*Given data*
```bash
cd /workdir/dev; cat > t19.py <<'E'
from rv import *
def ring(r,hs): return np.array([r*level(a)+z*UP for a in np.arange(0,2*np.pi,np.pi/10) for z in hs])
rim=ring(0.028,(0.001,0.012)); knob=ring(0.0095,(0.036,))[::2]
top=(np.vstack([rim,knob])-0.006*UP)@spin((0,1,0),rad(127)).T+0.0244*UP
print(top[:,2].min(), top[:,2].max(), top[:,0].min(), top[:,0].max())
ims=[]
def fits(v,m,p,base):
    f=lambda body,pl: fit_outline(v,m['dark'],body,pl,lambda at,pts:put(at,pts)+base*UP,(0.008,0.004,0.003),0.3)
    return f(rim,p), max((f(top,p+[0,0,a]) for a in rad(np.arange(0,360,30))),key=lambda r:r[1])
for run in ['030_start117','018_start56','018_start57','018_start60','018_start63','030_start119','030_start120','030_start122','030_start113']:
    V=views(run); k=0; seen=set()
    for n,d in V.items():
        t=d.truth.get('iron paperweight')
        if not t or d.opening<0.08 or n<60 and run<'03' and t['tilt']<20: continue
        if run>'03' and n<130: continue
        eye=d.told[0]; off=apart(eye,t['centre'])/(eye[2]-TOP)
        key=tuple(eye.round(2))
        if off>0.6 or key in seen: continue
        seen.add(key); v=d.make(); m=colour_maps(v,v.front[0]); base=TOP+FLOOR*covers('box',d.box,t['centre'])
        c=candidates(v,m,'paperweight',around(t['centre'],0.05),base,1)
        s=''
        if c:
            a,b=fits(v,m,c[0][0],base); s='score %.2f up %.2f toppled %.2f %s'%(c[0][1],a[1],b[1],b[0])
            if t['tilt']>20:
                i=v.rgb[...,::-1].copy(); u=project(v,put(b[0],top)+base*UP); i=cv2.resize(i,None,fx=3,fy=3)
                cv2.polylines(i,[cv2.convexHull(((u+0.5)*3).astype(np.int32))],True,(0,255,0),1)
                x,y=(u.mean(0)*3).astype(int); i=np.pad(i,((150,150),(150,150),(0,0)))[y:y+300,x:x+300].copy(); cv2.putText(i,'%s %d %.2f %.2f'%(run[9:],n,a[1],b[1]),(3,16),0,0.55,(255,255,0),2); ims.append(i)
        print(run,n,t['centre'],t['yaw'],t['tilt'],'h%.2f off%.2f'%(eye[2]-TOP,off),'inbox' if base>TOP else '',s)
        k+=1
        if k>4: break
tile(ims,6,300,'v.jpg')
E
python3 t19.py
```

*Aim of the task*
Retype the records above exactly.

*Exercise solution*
```bash
cd /workdir/dev; cat > t19.py <<'E'
from rv import *
def ring(r,hs): return np.array([r*level(a)+z*UP for a in np.arange(0,2*np.pi,np.pi/10) for z in hs])
rim=ring(0.028,(0.001,0.012)); knob=ring(0.0095,(0.036,))[::2]
top=(np.vstack([rim,knob])-0.006*UP)@spin((0,1,0),rad(127)).T+0.0244*UP
print(top[:,2].min(), top[:,2].max(), top[:,0].min(), top[:,0].max())
ims=[]
def fits(v,m,p,base):
    f=lambda body,pl: fit_outline(v,m['dark'],body,pl,lambda at,pts:put(at,pts)+base*UP,(0.008,0.004,0.003),0.3)
    return f(rim,p), max((f(top,p+[0,0,a]) for a in rad(np.arange(0,360,30))),key=lambda r:r[1])
for run in ['030_start117','018_start56','018_start57','018_start60','018_start63','030_start119','030_start120','030_start122','030_start113']:
    V=views(run); k=0; seen=set()
    for n,d in V.items():
        t=d.truth.get('iron paperweight')
        if not t or d.opening<0.08 or n<60 and run<'03' and t['tilt']<20: continue
        if run>'03' and n<130: continue
        eye=d.told[0]; off=apart(eye,t['centre'])/(eye[2]-TOP)
        key=tuple(eye.round(2))
        if off>0.6 or key in seen: continue
        seen.add(key); v=d.make(); m=colour_maps(v,v.front[0]); base=TOP+FLOOR*covers('box',d.box,t['centre'])
        c=candidates(v,m,'paperweight',around(t['centre'],0.05),base,1)
        s=''
        if c:
            a,b=fits(v,m,c[0][0],base); s='score %.2f up %.2f toppled %.2f %s'%(c[0][1],a[1],b[1],b[0])
            if t['tilt']>20:
                i=v.rgb[...,::-1].copy(); u=project(v,put(b[0],top)+base*UP); i=cv2.resize(i,None,fx=3,fy=3)
                cv2.polylines(i,[cv2.convexHull(((u+0.5)*3).astype(np.int32))],True,(0,255,0),1)
                x,y=(u.mean(0)*3).astype(int); i=np.pad(i,((150,150),(150,150),(0,0)))[y:y+300,x:x+300].copy(); cv2.putText(i,'%s %d %.2f %.2f'%(run[9:],n,a[1],b[1]),(3,16),0,0.55,(255,255,0),2); ims.append(i)
        print(run,n,t['centre'],t['yaw'],t['tilt'],'h%.2f off%.2f'%(eye[2]-TOP,off),'inbox' if base>TOP else '',s)
        k+=1
        if k>4: break
tile(ims,6,300,'v.jpg')
E
python3 t19.py
```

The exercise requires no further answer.